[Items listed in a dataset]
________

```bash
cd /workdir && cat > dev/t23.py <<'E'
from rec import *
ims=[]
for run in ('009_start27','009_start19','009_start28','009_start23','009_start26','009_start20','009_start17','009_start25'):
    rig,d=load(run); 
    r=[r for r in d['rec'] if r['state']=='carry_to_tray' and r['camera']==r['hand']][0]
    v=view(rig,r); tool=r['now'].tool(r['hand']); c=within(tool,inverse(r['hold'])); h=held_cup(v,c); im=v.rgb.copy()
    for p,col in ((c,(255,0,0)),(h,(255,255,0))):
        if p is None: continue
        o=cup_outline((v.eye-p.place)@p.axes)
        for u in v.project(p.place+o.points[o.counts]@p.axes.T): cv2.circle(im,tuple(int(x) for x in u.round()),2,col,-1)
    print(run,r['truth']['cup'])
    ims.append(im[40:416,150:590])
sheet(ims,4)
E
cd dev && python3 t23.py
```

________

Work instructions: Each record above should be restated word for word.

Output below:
```bash
cd /workdir && cat > dev/t23.py <<'E'
from rec import *
ims=[]
for run in ('009_start27','009_start19','009_start28','009_start23','009_start26','009_start20','009_start17','009_start25'):
    rig,d=load(run); 
    r=[r for r in d['rec'] if r['state']=='carry_to_tray' and r['camera']==r['hand']][0]
    v=view(rig,r); tool=r['now'].tool(r['hand']); c=within(tool,inverse(r['hold'])); h=held_cup(v,c); im=v.rgb.copy()
    for p,col in ((c,(255,0,0)),(h,(255,255,0))):
        if p is None: continue
        o=cup_outline((v.eye-p.place)@p.axes)
        for u in v.project(p.place+o.points[o.counts]@p.axes.T): cv2.circle(im,tuple(int(x) for x in u.round()),2,col,-1)
    print(run,r['truth']['cup'])
    ims.append(im[40:416,150:590])
sheet(ims,4)
E
cd dev && python3 t23.py
```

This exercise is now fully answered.